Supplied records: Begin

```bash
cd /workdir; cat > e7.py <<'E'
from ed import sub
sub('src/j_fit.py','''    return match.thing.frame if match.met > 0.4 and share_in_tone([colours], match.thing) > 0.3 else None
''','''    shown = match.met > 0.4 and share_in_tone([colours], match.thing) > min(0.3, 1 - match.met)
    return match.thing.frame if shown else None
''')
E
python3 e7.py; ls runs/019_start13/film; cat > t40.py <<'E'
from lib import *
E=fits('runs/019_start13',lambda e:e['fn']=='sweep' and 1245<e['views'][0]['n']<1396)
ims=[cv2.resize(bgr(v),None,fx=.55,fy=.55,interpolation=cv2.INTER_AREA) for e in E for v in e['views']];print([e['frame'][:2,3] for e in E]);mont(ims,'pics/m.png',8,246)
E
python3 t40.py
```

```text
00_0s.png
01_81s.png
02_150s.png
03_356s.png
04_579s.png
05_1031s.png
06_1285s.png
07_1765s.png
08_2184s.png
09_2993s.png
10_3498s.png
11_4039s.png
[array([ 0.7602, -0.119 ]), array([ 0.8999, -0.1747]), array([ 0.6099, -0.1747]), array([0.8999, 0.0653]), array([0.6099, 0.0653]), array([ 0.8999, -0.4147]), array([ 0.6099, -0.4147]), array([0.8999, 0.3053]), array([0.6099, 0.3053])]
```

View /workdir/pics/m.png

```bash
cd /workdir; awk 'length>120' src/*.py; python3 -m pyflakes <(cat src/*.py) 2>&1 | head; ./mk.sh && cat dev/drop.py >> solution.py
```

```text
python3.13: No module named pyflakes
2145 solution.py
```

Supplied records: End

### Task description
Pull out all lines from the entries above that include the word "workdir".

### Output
cd /workdir; cat > e7.py <<'E'
View /workdir/pics/m.png
cd /workdir; awk 'length>120' src/*.py; python3 -m pyflakes <(cat src/*.py) 2>&1 | head; ./mk.sh && cat dev/drop.py >> solution.py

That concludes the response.